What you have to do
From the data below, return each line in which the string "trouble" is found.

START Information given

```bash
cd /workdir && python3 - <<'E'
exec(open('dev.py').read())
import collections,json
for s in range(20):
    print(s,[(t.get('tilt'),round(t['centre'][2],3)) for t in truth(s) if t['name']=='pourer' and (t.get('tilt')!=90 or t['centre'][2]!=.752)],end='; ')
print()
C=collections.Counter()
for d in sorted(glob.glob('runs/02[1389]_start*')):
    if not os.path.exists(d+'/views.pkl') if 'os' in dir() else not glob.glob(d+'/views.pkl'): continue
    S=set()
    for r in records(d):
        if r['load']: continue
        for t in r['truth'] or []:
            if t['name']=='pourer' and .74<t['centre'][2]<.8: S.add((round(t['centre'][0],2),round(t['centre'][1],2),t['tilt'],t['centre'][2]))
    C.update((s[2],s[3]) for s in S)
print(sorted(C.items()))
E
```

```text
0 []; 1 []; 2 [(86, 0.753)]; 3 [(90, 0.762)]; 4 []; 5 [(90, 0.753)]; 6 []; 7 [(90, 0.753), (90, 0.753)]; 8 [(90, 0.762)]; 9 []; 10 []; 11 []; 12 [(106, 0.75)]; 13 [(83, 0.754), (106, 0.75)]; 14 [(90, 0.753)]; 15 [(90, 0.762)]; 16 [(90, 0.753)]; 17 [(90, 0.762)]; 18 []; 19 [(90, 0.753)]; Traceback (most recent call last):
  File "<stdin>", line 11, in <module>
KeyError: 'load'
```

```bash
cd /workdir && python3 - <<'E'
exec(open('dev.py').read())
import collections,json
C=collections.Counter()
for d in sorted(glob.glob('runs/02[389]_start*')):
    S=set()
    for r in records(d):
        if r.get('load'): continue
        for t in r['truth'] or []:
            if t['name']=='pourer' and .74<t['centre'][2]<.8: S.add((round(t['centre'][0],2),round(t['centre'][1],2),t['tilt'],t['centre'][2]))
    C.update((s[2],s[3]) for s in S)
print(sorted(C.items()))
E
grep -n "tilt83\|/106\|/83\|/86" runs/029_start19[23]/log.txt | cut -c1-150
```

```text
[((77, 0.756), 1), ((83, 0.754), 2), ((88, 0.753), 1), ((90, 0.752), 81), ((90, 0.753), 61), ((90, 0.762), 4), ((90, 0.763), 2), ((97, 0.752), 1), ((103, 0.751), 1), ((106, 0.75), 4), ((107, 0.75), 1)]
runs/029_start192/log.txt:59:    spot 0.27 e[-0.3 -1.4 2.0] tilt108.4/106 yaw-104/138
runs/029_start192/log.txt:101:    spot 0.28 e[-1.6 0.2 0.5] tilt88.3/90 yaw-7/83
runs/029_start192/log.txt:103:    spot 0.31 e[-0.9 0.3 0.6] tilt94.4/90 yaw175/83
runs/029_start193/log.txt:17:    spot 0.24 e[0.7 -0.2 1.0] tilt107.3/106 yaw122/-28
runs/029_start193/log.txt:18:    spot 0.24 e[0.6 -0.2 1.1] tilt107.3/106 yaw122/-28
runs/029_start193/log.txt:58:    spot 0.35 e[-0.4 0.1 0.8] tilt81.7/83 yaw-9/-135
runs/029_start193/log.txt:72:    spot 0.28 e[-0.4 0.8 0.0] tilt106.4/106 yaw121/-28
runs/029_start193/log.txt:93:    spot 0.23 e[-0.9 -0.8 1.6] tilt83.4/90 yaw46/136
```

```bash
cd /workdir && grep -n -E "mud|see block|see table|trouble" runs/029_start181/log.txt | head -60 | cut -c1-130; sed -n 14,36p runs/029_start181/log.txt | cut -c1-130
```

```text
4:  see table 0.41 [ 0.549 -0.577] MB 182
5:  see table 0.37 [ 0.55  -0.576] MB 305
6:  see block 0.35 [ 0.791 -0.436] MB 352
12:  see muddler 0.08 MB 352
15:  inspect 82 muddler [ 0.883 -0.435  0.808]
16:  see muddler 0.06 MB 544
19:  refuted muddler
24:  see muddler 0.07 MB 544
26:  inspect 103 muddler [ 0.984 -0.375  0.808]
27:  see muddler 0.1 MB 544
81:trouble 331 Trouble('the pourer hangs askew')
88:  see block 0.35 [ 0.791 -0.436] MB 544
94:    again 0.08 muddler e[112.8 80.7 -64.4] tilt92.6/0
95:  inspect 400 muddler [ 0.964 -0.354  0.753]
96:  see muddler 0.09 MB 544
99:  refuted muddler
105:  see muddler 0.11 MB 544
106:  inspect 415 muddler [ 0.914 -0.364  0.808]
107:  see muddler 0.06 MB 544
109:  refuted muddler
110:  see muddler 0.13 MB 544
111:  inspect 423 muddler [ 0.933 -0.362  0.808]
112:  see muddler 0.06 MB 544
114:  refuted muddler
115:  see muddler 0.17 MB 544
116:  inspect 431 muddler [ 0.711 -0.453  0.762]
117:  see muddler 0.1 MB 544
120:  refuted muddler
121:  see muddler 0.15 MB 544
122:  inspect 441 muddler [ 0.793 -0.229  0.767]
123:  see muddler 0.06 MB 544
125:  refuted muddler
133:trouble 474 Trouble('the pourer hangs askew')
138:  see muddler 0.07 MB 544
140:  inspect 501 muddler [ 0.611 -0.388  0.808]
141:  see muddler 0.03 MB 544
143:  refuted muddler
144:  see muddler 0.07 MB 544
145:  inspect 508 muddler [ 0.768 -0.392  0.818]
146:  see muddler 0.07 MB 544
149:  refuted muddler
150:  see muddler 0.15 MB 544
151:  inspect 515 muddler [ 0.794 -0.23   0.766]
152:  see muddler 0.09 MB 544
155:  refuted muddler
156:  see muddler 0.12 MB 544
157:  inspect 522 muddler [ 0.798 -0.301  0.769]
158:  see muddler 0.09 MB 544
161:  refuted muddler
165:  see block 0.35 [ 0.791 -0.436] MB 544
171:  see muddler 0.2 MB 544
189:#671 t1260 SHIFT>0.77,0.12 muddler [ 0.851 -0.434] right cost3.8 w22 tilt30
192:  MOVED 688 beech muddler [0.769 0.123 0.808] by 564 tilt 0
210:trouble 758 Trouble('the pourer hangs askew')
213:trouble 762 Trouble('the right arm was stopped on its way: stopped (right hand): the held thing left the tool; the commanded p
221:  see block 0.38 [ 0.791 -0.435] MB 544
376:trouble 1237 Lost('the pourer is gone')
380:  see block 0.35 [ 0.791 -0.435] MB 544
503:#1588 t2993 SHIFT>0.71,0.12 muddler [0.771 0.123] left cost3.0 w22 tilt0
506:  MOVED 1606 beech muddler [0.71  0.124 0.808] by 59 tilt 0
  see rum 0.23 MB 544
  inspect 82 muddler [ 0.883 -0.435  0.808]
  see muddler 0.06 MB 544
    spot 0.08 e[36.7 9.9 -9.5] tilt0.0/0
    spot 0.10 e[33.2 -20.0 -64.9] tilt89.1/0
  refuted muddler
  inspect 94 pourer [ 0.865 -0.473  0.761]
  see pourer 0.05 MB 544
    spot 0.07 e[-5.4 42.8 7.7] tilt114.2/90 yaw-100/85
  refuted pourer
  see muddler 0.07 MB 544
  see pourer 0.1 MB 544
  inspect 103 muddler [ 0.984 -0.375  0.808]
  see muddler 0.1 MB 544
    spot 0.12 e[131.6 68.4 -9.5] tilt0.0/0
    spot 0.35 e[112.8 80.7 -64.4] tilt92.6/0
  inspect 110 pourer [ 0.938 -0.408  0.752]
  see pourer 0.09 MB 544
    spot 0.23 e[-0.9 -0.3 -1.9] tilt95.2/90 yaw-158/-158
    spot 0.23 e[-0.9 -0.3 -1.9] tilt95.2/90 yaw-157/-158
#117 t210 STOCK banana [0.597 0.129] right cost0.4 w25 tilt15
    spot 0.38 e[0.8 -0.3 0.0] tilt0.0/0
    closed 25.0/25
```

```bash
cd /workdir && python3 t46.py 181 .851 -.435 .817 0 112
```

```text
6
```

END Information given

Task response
cd /workdir && grep -n -E "mud|see block|see table|trouble" runs/029_start181/log.txt | head -60 | cut -c1-130; sed -n 14,36p runs/029_start181/log.txt | cut -c1-130
81:trouble 331 Trouble('the pourer hangs askew')
133:trouble 474 Trouble('the pourer hangs askew')
210:trouble 758 Trouble('the pourer hangs askew')
213:trouble 762 Trouble('the right arm was stopped on its way: stopped (right hand): the held thing left the tool; the commanded p
376:trouble 1237 Lost('the pourer is gone')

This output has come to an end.